| 5 |

98 7 4
                                    

Je terminai par un rouge à lèvre rouge sang et défroissai légèrement le tissu noir de ma robe en passant mes mains sur le dessus.

Mes cheveux chutaient dans mon dos en de splendides ondulations. Mes talons de fortune que j'avais déniché d'une brocante ajoutaient un total de douze ou treize centimètres à ma taille, faisant paraître mes jambes plus longues.

Je me lançai un dernier regard à travers le miroir de ma salle de bain en ajustant les bijoux que j'avais autour du cou, des doigts et des poignets. Après un dernier souffle, j'attrapai mon sac et descendis les escaliers en silence. J'avais prévu de faire le mur. Comme j'avais souvent l'habitude de m'enfermer dans ma chambre, je l'avais fermée à clé afin de ne pas lui laisser la possibilité d'y entrer.

Je pris ma veste pendue à la rambarde des escaliers. À présent, j'allais devoir passer devant le salon afin de pouvoir m'extirper de la maison. Je fermai les yeux et passai d'une traite, la respiration entièrement hachée.

Plus que l'étape de la porte et nous y sommes ! me souffla ma conscience.

Je tournai la poignée et m'expulsai à l'extérieur. Aussitôt, la pression quitta mes épaules. Je vérifiai une dernière fois si mes clés étaient dans mon sac. Une fois rassurée, j'attrapais mon vélo et grimpai dessus.

Après une bonne dizaine de minutes à rouler dans les rues, j'arrivai enfin à destination. La musique bourdonnait contre le sol, faisant vibrer les cellules de mon corps. Des flash lumineux s'échappaient de la maison.

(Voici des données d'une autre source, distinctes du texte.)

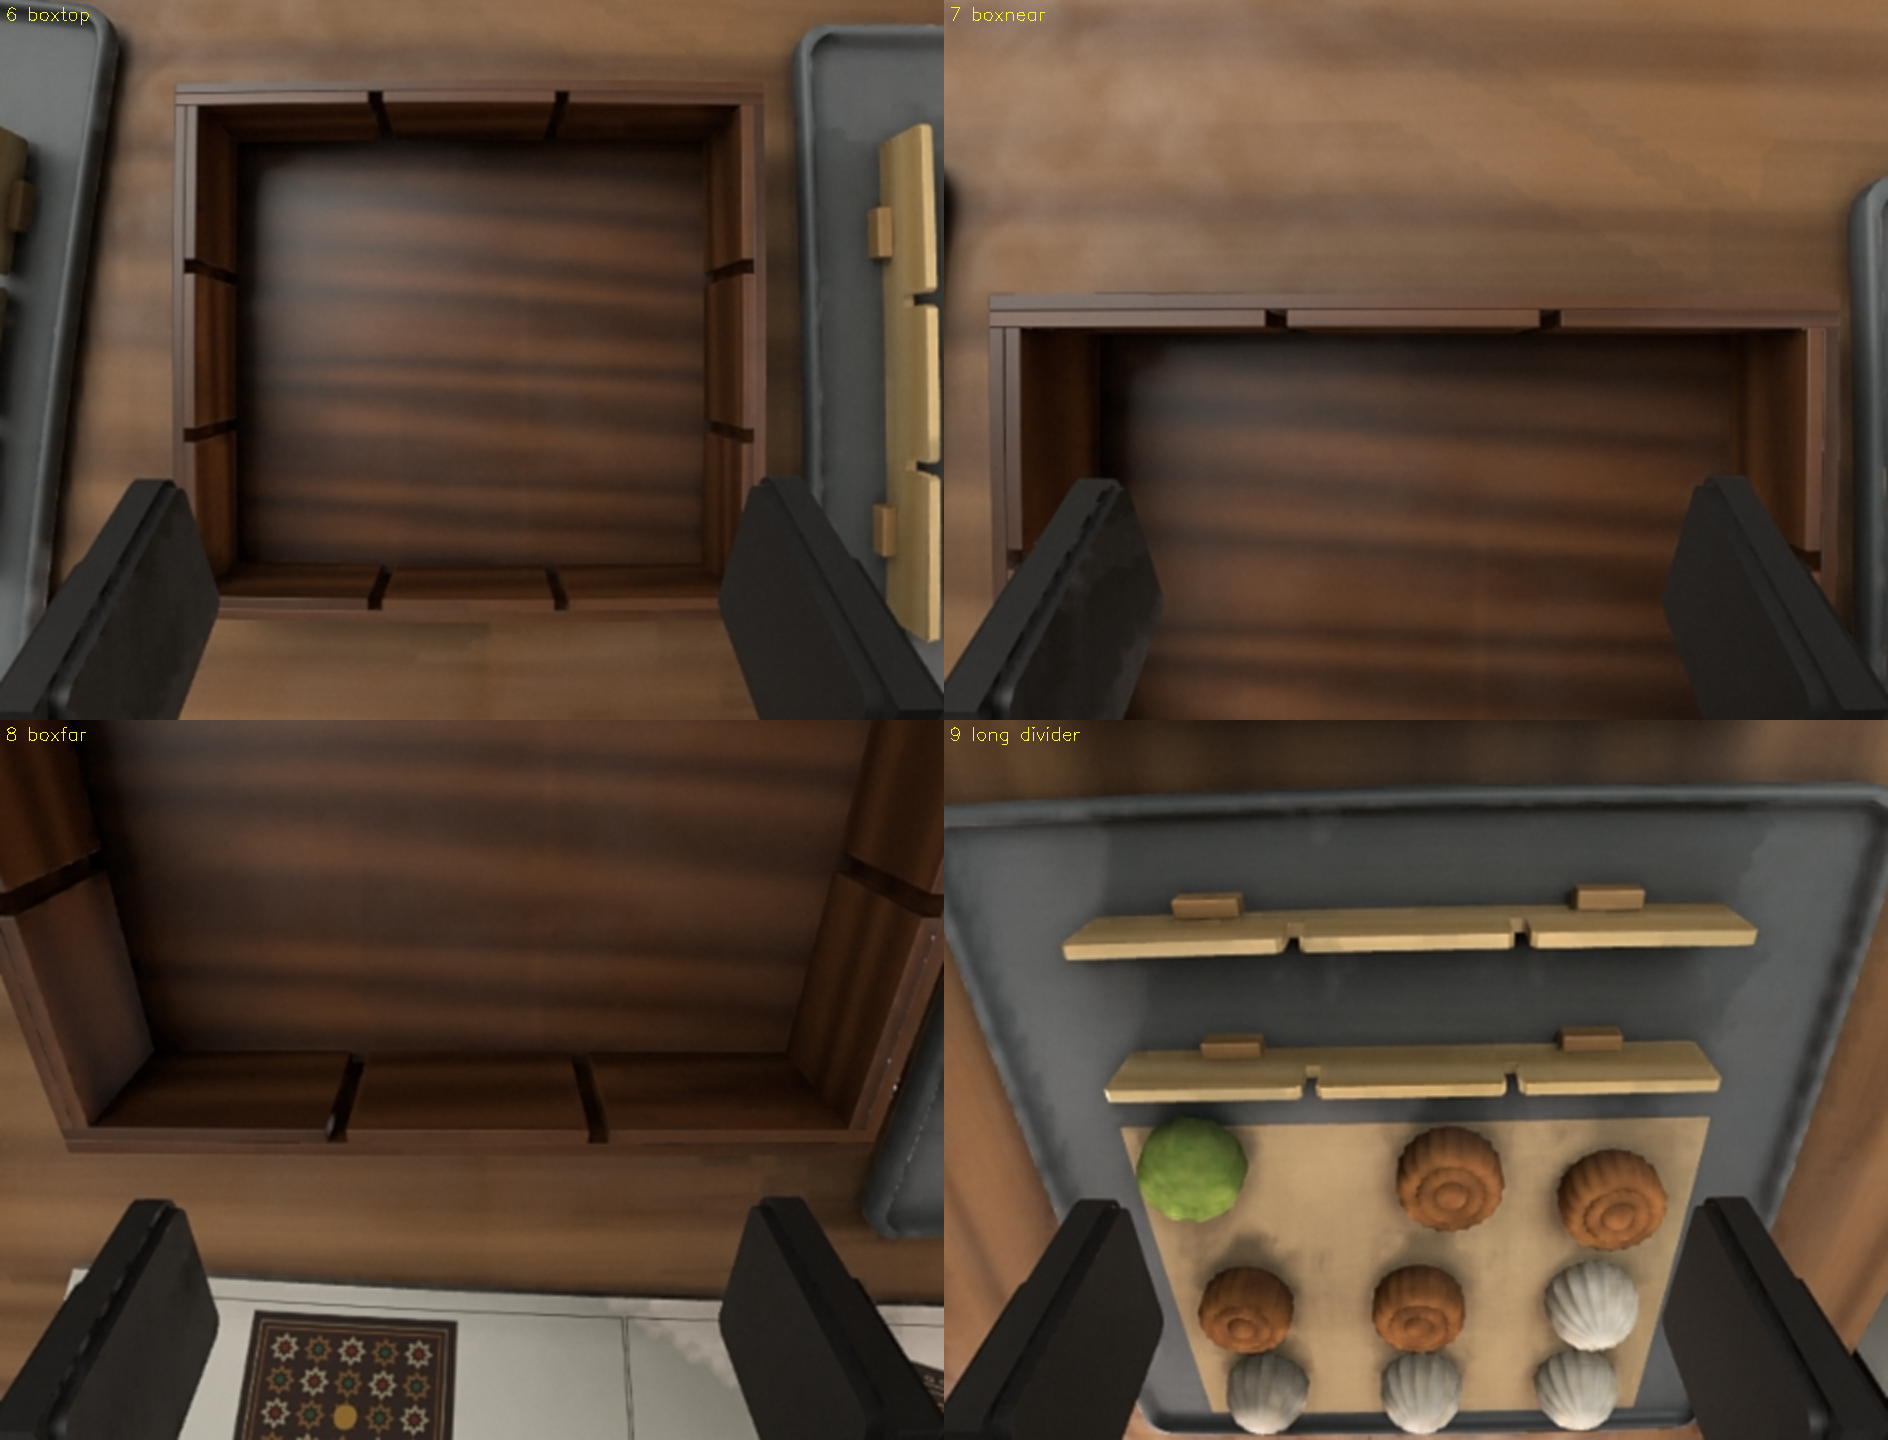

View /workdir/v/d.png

Prête à me défiler, je remontai sur ma bicyclette toute rouillée. Ma conscience me hurlait de rester. De ne pas fuir comme je le faisais si souvent. Et pour une fois, j'avais envie de m'amuser, penser à autre chose que ma vie pathétiquement morose.

Décidée, je calai mon deux roues contre la murette et entrai dans la propriété. Je remarquai soudainement que les hommes armés ne protégeaient plus la résidence.

Une fois à l'intérieur, le brouhaha s'ancrait à mes tympans créant une symphonie désagréable dans tout mon corps. Des personnes se dandinaient au milieu du salon. Plus je m'enfonçais dans la villa, plus je découvrais des têtes. Une chose était certaine : nous étions plus que soixante-dix.

Les gens autour riaient, buvaient, dansaient, fumaient, s'embrassaient ou d'autres se disputaient.

Après m'être servi un verre d'alcool que je sirotais, je partis à mon tour danser. Je dansais dans me soucier du monde autour, je m'amusais. Earned It de The weeknd bourdonnait dans les enceintes.

J'avalai d'une traite mon verre afin de vivre cette putain de chanson comme elle le méritait. Je basculais mon corps dans tous les sens, jusqu'à sentir des yeux effleurer ma peau. Non, pas effleurer, plutôt fixer. J'avais cette sensation d'être observée. Quand ce fut presque désagréable, j'interrompis ma danse et cherchais le propriétaire de ces deux yeux qui me dévoraient du regard.

C'est que lorsque je vis sa silhouette au loin que je devinais. C'était lui. C'était Arès qui avait son putain de regard braqué sur moi. Il avait toujours ce même visage fermé, les sourcils habituellement froncés. Il contracta sa mâchoire trahissant l'agacement qu'il portait face à ma présence.

Mal à l'aise, je ne terminai pas ma danse et partis m'asseoir sur le canapé auquel personne n'avait posé ne serait-ce qu'un doigt depuis mon arrivée.

Alors que je posai à peine une fesse dessus, j'entendis :

-Ouhou ! Action ou vérité !

Après ça, tous les regards me dévoilaient au grand jour. Au loin, je vis Arès se rapprocher dangereusement vers moi. Il me tira le bras et nous guida dans la cuisine.